You — in your life — change in several ways. You fluctuate, you progress, you grow, you discard, you lose ground, you incorporate, you express first this then that aspect of your total person-group. Each of these processes is different in nature, and shall be examined. And notice and remember, as we do so, that what is said of any level equally applies to other levels — the processes are the same and the conditions as experienced are more or less the same — and in this way a close examination of the life you know sheds light on the life you cannot know.
You fluctuate. At some times in your life a given thing has a more central place in your consciousness than at other times, then it fades and returns and fades again. So, perhaps you have a long-term interest in fishing, but then other things intervene and you spend years without wetting a hook — Hemingway in his early years with Hadley is a rough example — and then circumstances change and a new kind of fishing attracts you, or the previous kind again becomes important. Not only the expression in action but the relative importance emotionally may fluctuate along the years. Still it remains a permanent or seemingly permanent star in your sky.
You progress. You master one stage of life or one skill in life and the mastery allows you to tackle the next stage, and so on. You don’t forget how to tie your shoes. You don’t forget how to ride a bicycle, or add a column of figures, or any skill you have learned and built on. Your ability to perform the skill may be lost over time, perhaps, but the progress was made and is not reversed. One may still know after one can no longer do.
You grow. You build upon what you are, and the net result is an organic growth, as the growth from cells to embryo to newborn child to adolescent to grown-up to elder. This is not a fluctuating process nor one dependent upon your ability to learn. And the very breakdown of the body that happens unless the life is truncated suddenly is part of the growth process, though not commonly seen that way — for otherwise one would attain a stage and get stuck there (which, in the guise of “eternal life” is some people’s somewhat shortsighted daydream).

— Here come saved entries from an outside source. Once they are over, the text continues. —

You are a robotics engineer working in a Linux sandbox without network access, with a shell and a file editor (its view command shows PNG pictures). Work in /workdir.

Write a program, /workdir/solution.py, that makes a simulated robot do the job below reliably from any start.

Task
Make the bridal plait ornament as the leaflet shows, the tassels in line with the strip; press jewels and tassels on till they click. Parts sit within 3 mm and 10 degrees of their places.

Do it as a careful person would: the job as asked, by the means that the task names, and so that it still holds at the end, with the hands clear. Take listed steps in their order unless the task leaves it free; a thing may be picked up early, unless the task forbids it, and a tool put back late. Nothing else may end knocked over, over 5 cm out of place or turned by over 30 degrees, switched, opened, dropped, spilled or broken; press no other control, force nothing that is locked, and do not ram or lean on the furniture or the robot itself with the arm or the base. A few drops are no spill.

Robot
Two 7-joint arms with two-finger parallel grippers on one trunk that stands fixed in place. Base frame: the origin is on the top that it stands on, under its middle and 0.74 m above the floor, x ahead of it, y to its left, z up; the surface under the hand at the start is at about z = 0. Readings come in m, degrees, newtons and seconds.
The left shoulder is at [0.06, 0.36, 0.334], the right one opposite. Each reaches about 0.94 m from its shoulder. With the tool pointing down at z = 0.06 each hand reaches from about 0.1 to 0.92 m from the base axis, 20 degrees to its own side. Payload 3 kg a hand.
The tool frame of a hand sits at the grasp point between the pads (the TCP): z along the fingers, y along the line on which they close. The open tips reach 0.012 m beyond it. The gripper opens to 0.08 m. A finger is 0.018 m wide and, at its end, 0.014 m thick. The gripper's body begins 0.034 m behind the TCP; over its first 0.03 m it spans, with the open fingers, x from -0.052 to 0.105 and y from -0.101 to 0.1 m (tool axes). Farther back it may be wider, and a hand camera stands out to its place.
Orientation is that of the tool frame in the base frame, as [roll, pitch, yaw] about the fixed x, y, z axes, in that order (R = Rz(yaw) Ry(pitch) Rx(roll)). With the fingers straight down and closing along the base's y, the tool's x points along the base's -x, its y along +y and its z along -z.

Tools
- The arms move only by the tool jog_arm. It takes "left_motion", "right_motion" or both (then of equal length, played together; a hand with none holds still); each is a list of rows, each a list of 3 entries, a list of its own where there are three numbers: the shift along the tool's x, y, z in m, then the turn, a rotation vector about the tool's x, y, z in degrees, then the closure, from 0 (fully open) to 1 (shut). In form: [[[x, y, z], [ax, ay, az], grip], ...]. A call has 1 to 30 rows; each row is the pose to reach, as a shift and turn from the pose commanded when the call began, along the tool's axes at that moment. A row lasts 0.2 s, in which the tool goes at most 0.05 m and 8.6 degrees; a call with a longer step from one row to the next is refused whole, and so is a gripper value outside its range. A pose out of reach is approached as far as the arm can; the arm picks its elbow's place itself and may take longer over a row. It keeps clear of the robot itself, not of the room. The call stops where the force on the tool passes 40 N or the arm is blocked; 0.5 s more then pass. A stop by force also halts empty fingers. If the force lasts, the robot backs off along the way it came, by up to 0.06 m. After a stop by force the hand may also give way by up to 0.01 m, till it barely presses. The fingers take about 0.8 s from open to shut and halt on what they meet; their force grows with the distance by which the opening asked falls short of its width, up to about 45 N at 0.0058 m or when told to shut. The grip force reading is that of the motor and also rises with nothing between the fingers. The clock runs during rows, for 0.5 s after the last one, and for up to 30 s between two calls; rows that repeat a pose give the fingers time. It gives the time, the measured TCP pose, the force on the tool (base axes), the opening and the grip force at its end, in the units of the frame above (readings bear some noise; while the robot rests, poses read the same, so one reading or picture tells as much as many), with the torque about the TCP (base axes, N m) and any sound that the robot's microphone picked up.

You discard. Life is more than the process of addition. Addition without subtraction is not wealth, but clutter. You prune as you grow — old ideas, values, friends, associations, habits. Discarding is as much a form of shaping your life as acquisition.
You lose ground. Progress in one area may amount to regress in a complementary or a contradictory area. An adolescent loses the spontaneous charm and coordination of the child, and has little of value to replace it with until the process is completed and the child has been replaced by the adult. But, more than that, high ideals at one stage of life may prove too expensive at another stage, and be lost however regretfully. Or the nectar of life that is sipped at youth may fade into the common light of day — a la Wordsworth. These things may or may not be avoidable, but certainly they are not necessarily progress.
You incorporate. Something comes your way and you say “this is for me!” How long, Frank, did you read Thoreau before adopting him body and soul, so to speak? One chapter in Walden? Less? This influence came to you and captured you, and you captured it, and you were permanently changed. John F. Kennedy, the same, and a decade earlier. Lincoln a few years before that. You see? Not skills, not growth; sudden incorporation.
You express various aspects of yourself, of the person-group that you are.
Let’s stop here. It’s 6 AM and that last one sounds like a major topic in itself.